2019-05-09
Space-themed tourism is taking off in China
The red planet is far away, but the Gobi desert isn’t
原文来源:The Economist 2019-5-3
Article
MEALWORMS WRIGGLE on a shelf in the botanical module of Mars Base 1, a simulated Martian habitat on the edge of the Gobi desert in western China. Guo Jiayu, a guide, tells a group of wide-eyed schoolchildren that, mashed up, such larvae could be part of the diet of astronauts should they reach the red planet. Elsewhere in the complex (pictured), neon-lit corridors lead to sleeping compartments and a control centre. Through an airlock lined with spacesuits awaits a rover, ready for exploring the rocky expanse outside.

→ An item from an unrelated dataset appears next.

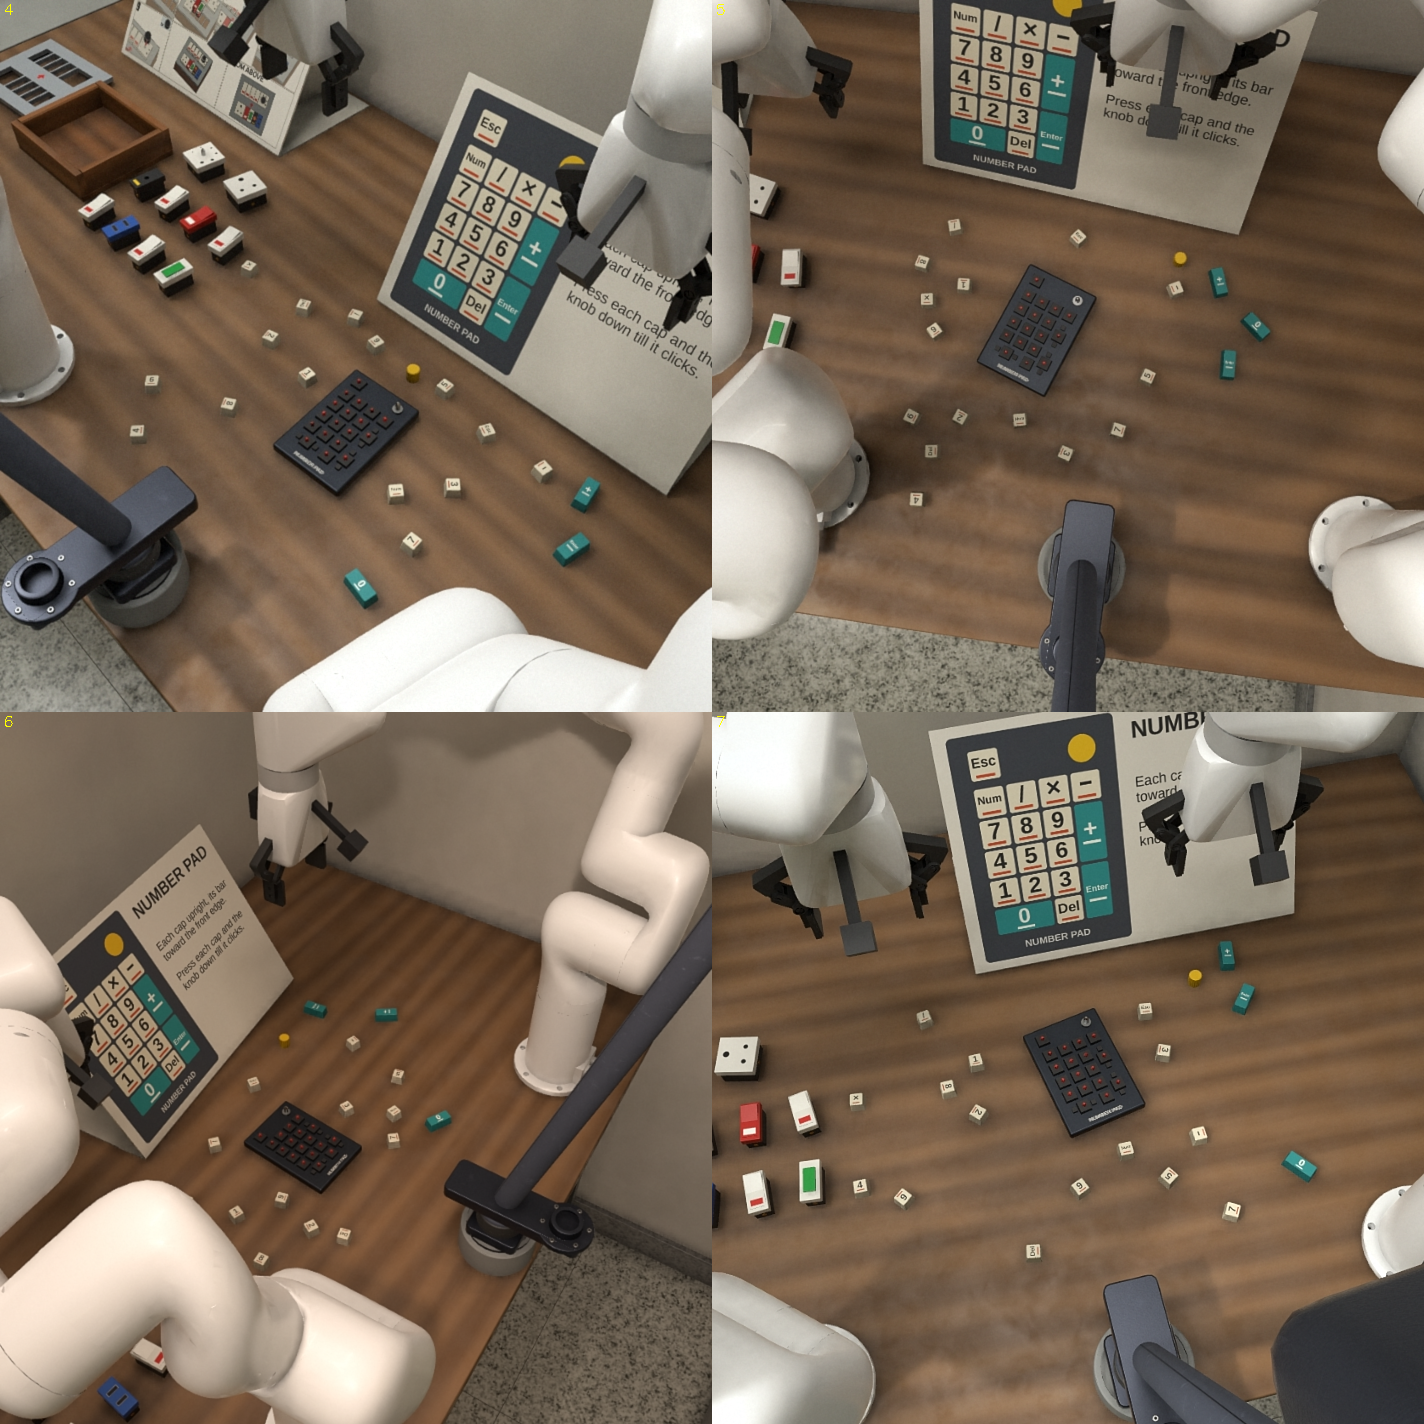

The small installation is near Jinchang, a nickel-mining city in the western province of Gansu. It was built last year at a cost of around 50m yuan ($7.5m) by Bai Fan, a garrulous British-educated entrepreneur with the backing of private investors. For now Mr Bai is mainly using the base to teach students about travel to Mars. Eventually he hopes the facility will become the centrepiece of a resort. His company has secured the right to develop 67 square kilometres of the surrounding desert—an area bigger than Manhattan. The base has already hosted a reality television show, in which six celebrities pretended to be astronauts facing life-threatening challenges.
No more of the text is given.